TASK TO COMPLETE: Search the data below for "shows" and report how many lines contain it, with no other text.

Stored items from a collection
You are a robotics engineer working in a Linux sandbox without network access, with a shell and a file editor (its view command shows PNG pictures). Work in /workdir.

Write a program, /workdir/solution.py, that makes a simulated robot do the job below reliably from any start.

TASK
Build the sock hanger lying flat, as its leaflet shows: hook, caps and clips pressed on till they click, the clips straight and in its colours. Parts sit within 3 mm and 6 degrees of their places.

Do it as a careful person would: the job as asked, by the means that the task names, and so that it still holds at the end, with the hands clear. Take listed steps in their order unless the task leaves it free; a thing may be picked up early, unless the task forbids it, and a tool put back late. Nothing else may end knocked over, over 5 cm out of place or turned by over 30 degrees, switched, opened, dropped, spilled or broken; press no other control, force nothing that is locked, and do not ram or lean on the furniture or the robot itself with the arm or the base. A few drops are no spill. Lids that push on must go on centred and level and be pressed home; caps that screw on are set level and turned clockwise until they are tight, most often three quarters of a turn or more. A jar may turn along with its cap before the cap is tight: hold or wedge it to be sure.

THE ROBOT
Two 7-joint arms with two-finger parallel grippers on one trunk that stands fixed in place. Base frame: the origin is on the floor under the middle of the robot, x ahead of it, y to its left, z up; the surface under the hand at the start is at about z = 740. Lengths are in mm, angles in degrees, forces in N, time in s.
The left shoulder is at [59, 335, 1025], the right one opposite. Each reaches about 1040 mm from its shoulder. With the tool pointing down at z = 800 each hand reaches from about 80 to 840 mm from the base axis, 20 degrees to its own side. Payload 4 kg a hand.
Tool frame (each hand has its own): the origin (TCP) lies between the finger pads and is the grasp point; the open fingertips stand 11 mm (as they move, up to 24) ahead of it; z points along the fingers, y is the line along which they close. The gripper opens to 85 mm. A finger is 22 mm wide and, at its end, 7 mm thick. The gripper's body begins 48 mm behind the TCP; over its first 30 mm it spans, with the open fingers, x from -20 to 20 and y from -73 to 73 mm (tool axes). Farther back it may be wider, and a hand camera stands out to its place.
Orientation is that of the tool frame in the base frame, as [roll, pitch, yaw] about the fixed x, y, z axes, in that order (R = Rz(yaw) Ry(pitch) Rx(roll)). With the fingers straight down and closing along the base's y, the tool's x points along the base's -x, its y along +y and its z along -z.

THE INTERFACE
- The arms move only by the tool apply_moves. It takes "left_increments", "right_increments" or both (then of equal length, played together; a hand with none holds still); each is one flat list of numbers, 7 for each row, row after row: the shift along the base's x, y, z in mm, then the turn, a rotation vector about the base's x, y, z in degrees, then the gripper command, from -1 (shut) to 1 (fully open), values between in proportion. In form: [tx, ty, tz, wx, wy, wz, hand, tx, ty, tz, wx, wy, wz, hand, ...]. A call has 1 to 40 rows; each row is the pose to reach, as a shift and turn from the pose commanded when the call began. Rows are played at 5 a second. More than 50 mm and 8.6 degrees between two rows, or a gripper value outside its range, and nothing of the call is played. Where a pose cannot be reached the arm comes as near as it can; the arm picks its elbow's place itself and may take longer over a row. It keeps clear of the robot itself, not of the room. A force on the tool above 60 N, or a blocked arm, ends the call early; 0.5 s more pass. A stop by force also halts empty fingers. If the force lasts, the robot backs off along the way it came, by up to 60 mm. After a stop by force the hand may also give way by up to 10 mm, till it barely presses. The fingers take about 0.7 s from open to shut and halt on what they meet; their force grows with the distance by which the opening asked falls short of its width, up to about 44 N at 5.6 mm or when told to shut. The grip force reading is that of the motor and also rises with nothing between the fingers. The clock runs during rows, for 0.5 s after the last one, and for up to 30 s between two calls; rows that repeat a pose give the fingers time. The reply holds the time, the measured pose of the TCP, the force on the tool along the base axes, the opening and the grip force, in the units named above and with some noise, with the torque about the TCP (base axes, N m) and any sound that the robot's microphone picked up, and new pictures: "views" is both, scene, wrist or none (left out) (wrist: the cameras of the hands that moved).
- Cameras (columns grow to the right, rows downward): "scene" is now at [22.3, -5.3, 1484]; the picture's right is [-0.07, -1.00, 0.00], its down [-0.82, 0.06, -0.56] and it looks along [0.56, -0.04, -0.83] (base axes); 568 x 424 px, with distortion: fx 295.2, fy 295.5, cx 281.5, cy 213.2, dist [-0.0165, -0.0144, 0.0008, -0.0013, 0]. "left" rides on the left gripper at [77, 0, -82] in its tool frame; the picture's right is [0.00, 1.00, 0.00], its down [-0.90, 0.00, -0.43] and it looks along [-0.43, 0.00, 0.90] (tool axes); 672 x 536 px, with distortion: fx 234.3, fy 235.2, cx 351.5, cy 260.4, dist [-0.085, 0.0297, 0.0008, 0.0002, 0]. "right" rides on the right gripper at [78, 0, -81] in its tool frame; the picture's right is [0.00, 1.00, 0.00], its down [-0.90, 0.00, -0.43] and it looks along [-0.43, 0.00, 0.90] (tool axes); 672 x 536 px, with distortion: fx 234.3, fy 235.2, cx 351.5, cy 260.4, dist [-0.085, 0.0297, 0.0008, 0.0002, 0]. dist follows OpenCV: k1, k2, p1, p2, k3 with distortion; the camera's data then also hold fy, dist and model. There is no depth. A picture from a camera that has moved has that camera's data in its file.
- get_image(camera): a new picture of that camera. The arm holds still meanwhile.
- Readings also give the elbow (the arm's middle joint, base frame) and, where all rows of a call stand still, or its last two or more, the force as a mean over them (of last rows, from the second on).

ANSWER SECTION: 2